Bordertown di Gregory Nava è il primo film in competizione alla 57. edizione della Berlinale ad essere apertamente fischiato, cosa inusuale per una platea normalmente abbastanza educata come quella della stampa berlinese. Allo screening segue una conferenza stampa affollatissima grazie all'attrattiva rappresentata da Jennifer Lopez, che sfoggia un ricciuto carrè e un bell'abito da cocktail; con lei c'è il regista, la produttrice Barbara Martinez Jitner e la co-star Antonio Banderas - dopo la ricezione tiepida del suo El camino de los ingleses, presentato due giorni fa, un po' meno entusiasta, ma comunque in grado di fare impazzire i fotografi. Per nulla frivolo è il film, in cui la Lopez interpreta una reporter di orgine messicana che indaga sull'infinita serie di omicidi con vittime giovani donne della cittadina al confine di Juarez, aggredite al ritorno dal lavoro nelle grandi aziende della zona, finanziate da cororations statunitensi.
Visto l'impegno di questo film, pensate di destinare parte degli incassi alle famiglie delle donen assassinate di cui si parla?
Gregory Nava: Questo è un film indipendente, con ogni probabilità andrà bene se ci rifaremo del budget. E' possibile comunque fare donazioni ad un'associazione che si occupa delle famiglie colpite da questa tragedia sul sito di Amnesty International. Il nostro scopo, comunque quello di creare consapevolezza nella gente in modo da creare pressioni sui governi messicano e americano perché risolvano questo problema.
Jennifer Lopez, cosa ha significato per lei incontrare le persone colpite?

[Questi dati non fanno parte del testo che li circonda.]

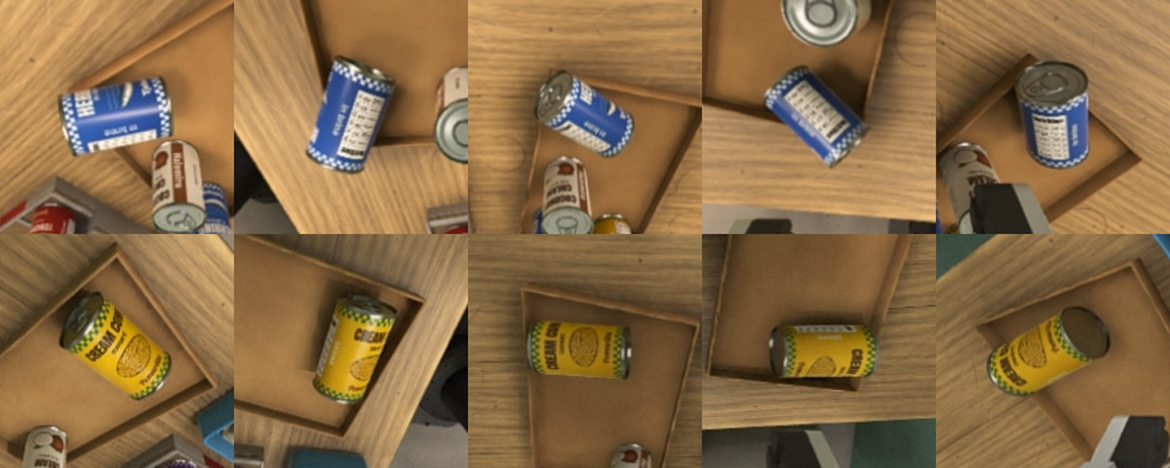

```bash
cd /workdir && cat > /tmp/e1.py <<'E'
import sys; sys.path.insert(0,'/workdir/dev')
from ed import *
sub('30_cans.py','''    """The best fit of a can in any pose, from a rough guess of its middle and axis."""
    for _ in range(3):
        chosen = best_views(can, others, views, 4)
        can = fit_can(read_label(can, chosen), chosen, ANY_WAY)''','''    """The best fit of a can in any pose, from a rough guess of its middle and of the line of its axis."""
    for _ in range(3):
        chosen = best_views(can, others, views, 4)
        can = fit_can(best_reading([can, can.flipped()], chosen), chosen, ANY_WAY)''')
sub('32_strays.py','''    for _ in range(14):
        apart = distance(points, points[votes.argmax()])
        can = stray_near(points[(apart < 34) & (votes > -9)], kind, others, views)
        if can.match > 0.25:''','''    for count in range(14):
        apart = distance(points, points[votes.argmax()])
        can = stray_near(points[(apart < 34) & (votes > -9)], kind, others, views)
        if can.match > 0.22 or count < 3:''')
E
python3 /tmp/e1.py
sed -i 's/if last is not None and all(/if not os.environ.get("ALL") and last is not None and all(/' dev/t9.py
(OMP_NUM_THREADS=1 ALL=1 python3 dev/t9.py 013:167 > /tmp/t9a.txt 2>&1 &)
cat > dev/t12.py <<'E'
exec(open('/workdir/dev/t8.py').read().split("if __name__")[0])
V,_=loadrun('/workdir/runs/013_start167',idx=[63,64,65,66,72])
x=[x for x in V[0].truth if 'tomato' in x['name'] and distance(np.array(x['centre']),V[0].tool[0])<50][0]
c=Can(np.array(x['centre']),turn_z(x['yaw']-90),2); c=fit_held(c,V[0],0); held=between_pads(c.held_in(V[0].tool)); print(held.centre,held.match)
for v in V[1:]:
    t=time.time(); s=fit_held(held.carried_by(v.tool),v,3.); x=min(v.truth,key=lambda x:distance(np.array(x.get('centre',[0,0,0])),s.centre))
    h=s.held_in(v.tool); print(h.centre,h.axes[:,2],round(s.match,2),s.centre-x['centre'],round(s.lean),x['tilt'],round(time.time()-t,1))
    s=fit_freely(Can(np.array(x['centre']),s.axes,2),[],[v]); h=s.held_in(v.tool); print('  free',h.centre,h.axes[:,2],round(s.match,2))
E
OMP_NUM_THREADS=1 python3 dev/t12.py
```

Jennifer Lopez: E' una cosa che mi ha sconvolto. Io abito così vicino al confine con il Messico, eppure non sapevo nulla di questa tragedia, almeno fino a quando non mi fu proposto questo progetto. Non riuscivo a crederci.
Come si è preparata al ruolo?
Jennifer Lopez: Ho lavorato con la sceneggiatura, per conoscerla a fondo, e poi ho avuto l'aiuto di Barbara Martinez Jitner, che ha vissuto qualcosa di molto simile al mio personaggio.
Le autorità hanno cercato di boicottare le riprese come accade con le indagini narrate nel film?
Gregory Nava: Abbiamo avuto difficoltà a trovare finanziamenti. Abbiamo avuto minacce di morte. Con Jennifer, Antonio e gli altri non abbiamo girato veramente a Juarez, sarebbe stato troppo pericoloso. Ma Barbara era sul posto con una piccola troupe.
Barbara Martinez Jitner: Siamo stati costantemente ostacolati dalla polizia e minacciati anche violentemente. Ci hanno rubato l'attrezzatura. Alla fine, per poter lavorare, siamo stati costretti ad ingaggiare una guardia del corpo armata.
Adesso che il film è finito, continuerete a lavorare per fermare questa brutta storia?
Jennifer Lopez: Certo, continueremo con al promozione del film e anche con altri progetti. La sensibilizzazione è lo scopo di tutto questo.
Gregory Nava: Io sono nato al confine, ho molti parenti a Tijuana, so bene che cos'è la situazione lì. E' l'unico posto al mondo in cui il primo e il terzo mondo sono attigui, e il contrasto è pericoloso, è radiattivo. Conosco bene anche quanto è narrato nel film, da essere umano non potevo non fare qualcosa, e continuare a fare il possibile.